Не успел он скрыться из виду, как нас оглушил рокочущий голос, раздавшийся где-то неподалеку:
– Известно ли вам, что самые первые составленные мною лекарства предназначались для лечения укусов насекомых и сыпи? Так что, можно сказать, начинал я на голом месте.
Обернувшись к дому, мы увидели в обрамлении окна человека, в котором я признал самого доктора Фаррагута. Сидя рядом с открытой створкой, через которую явно был слышен наш разговор с мистером Уинслоу, он был виден только до плеч.
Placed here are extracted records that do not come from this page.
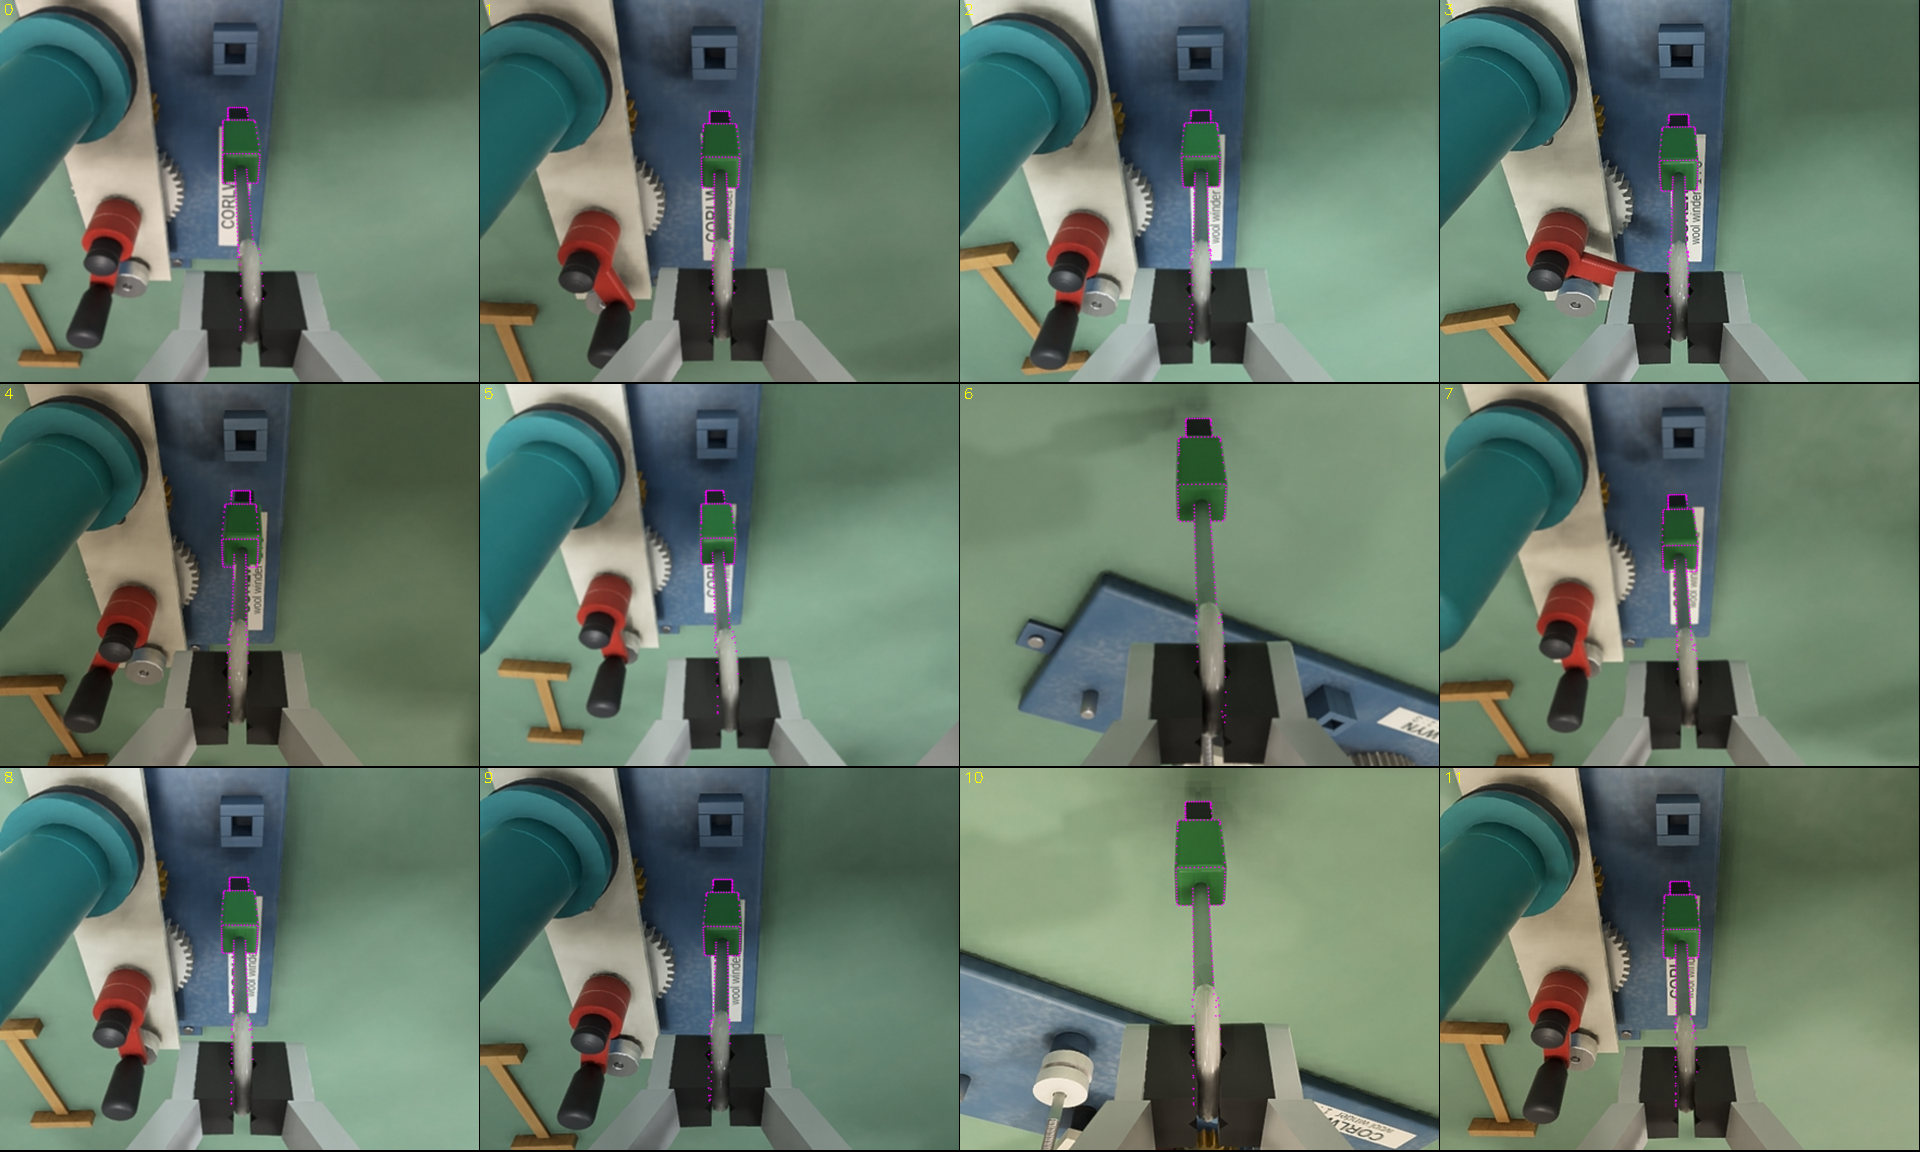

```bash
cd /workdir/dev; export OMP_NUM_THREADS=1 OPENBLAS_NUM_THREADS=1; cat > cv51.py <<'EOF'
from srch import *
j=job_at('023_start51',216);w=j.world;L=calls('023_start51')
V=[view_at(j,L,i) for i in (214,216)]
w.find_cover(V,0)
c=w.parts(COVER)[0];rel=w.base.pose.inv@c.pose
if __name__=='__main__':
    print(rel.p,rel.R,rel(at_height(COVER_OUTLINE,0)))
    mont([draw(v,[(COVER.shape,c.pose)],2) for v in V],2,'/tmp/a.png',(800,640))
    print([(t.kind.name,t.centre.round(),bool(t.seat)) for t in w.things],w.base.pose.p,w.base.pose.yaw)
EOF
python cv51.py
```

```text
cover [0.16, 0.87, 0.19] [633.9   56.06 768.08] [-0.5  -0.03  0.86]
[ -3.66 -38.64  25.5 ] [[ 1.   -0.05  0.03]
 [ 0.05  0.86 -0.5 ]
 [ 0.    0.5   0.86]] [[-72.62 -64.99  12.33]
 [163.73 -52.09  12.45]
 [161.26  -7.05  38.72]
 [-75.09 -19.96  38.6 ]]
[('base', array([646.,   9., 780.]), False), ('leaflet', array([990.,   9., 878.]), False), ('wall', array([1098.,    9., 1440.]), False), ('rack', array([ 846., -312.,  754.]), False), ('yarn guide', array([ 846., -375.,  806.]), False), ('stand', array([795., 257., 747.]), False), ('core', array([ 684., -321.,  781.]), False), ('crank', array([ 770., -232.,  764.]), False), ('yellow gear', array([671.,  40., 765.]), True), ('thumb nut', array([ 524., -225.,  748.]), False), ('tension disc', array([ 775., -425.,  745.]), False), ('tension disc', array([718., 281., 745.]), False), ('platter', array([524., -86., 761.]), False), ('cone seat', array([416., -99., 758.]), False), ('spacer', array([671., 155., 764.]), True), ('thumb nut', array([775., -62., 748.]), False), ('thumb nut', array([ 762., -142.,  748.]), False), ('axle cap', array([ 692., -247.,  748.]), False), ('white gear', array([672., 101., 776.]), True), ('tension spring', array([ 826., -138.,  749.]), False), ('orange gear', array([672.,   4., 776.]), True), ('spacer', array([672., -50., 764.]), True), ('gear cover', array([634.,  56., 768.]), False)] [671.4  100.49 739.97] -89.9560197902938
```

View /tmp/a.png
– Прошу в дом, друзья мои, – сказал он, вставая с кресла. – Я вам открою.
Взяв Сестричку за руку, я подвел ее к дому. Когда мы поднимались по ступеням крыльца, зеленого цвета дверь широко распахнулась и в дверном проеме возникла особа, с которой теперь были связаны все мои надежды на выздоровление жены.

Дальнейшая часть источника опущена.